9月、私の住む宮崎には台風がやってくる。
8月末に秋冬野菜の準備を始め、9月の第1日曜に元肥(もとごえ)を施した。その2週間後に種まきをしようと計画していたら、台風14号(ナンマドル)が直撃し、種まきは延期となった。
これがまた凄まじく強い台風で、今まで私が経験したなかで、最も強い台風だったんじゃないかと思うほどだ。畑の近くにある川も決壊が心配され、なんとか保ったものの、雨も風も激しく、畑は当然水に浸かっているだろうと覚悟した。

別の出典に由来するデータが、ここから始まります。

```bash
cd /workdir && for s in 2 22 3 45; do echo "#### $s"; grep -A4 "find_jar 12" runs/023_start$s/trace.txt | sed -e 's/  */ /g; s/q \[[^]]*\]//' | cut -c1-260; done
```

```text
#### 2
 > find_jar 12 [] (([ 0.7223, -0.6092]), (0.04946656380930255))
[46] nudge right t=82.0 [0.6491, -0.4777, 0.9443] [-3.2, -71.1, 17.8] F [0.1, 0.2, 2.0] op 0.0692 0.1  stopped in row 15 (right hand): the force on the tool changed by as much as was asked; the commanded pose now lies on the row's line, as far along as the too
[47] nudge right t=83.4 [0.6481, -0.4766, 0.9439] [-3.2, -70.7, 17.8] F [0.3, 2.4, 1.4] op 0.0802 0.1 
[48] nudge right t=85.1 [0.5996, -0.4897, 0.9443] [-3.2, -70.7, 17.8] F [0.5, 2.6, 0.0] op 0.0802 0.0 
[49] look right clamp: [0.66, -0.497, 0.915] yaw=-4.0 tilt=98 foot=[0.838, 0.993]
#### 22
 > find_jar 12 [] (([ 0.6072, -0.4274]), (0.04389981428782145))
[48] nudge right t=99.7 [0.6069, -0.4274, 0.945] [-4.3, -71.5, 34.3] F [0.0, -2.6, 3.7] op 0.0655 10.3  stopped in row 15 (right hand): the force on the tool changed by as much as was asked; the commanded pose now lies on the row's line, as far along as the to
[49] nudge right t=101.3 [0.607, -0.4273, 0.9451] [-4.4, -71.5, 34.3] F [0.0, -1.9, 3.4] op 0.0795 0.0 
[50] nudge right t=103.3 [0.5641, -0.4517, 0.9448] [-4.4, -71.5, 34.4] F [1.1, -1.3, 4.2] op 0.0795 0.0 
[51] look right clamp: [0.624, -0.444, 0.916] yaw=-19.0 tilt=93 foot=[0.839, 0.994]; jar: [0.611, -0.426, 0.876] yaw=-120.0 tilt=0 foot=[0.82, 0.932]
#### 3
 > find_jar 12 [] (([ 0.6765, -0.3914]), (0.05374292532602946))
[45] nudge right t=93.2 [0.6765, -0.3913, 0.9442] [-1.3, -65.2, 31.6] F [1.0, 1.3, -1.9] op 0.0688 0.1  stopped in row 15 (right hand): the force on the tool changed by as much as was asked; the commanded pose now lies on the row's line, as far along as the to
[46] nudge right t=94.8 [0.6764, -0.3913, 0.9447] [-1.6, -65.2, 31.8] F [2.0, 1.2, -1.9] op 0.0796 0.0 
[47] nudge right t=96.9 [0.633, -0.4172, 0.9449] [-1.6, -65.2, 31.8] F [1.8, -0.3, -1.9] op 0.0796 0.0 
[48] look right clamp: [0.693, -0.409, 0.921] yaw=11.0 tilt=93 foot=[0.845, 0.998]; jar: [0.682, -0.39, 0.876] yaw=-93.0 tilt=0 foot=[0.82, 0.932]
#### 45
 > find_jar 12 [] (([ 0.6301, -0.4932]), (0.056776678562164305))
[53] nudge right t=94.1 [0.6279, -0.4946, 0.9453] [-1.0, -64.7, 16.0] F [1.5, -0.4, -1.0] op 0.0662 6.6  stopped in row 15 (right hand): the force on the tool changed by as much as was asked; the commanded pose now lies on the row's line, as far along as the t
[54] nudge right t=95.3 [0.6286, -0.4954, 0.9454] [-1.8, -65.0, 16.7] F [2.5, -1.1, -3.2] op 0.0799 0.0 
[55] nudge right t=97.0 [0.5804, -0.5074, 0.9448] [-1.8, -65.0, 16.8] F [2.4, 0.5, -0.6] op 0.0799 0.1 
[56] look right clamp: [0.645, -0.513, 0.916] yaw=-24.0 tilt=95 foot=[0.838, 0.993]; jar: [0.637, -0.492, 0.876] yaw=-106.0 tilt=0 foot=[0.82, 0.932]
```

台風が過ぎた翌々日に畑に向かうと、水に浸かったのかは定かではないが、土が水をかなり多く含んでいた。畑には、夏野菜のうちナスとピーマンだけが残っていた。いずれも倒れ、枝は折れていた。しかし、生きていた。その姿は感慨深いものがあった。
周りの田の稲を見ると、ある程度成長しきっている稲は倒れていないように見えた。よく「半夏生(はんげしょう)までに田植えは済ませなさい」と言われるが、田植えを済ませる時期はとても大事なんだなと感じた。もちろん、これは素人の見立てに過ぎず、場所や風の向きなど運も大きいのだろう。
友人が子どもたちと一緒に楽しそうに田植えしていた稲は軒並みやられていて、胸が痛んだ。稲の倒れる様を見て、台風が昔「野分(のわき)」と呼ばれた意味を噛みしめた。
翌週、畝づくりをし、タネをまいた。大根にカブ、春菊にほうれん草、小松菜、葉ネギ。
翌日から雨が続いた。5日後、晴れたので畑に寄ると、すでに発芽していた。それぞれ芽の形状が違って可愛らしい。心がパッと明るくなる。生命の力を感じる。
畑の隅には、曼殊沙華が咲き誇っている。